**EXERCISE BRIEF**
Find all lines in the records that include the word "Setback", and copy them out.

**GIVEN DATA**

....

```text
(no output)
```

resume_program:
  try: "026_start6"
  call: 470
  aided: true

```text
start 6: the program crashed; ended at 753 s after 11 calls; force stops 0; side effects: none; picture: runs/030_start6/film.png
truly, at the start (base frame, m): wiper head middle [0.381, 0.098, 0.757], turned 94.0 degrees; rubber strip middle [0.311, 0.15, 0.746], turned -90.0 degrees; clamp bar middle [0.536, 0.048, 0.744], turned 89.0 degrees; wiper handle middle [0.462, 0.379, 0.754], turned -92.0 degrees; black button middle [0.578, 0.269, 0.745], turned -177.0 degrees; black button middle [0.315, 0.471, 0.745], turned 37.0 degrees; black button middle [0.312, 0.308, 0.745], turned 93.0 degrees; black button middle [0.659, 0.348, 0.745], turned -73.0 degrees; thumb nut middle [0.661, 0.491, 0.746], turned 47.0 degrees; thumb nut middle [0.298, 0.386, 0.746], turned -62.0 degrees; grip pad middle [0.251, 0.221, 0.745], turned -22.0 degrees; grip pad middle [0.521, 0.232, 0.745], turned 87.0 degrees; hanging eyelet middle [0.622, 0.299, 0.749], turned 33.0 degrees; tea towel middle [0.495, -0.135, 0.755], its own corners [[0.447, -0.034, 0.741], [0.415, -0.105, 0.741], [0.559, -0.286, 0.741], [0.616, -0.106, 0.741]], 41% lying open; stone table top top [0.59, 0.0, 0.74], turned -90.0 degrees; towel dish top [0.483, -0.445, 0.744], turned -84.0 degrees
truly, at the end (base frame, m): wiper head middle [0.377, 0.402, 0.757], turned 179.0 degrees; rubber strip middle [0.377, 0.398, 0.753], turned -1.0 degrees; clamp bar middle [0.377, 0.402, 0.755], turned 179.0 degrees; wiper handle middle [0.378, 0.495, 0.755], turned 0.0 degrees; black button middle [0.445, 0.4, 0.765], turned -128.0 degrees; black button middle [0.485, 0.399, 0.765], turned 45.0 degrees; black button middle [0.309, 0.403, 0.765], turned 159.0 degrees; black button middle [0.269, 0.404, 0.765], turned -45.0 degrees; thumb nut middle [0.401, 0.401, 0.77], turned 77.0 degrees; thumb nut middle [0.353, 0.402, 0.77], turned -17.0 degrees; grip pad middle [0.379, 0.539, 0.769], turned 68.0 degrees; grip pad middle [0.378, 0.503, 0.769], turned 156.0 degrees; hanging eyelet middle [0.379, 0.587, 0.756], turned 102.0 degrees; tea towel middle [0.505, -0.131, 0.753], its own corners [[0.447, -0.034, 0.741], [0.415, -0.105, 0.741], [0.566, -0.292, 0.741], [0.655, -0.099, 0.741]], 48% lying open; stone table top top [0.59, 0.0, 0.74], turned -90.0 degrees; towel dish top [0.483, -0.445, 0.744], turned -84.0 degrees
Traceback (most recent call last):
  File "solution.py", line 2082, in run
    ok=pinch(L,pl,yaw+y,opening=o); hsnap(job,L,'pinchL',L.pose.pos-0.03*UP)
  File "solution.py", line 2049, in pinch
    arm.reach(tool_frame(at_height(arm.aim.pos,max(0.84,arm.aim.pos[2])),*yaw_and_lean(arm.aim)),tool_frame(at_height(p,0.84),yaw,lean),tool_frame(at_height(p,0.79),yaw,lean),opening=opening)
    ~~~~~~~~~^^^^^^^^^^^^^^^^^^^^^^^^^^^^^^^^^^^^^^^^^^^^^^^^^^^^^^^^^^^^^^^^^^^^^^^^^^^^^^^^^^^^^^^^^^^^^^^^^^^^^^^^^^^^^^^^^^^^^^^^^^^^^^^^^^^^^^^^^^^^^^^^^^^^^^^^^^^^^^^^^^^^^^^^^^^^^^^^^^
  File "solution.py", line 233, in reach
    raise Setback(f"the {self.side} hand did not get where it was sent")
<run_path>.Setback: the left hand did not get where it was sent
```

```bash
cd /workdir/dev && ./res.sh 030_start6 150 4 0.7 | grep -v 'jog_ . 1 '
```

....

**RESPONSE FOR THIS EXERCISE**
    raise Setback(f"the {self.side} hand did not get where it was sent")
<run_path>.Setback: the left hand did not get where it was sent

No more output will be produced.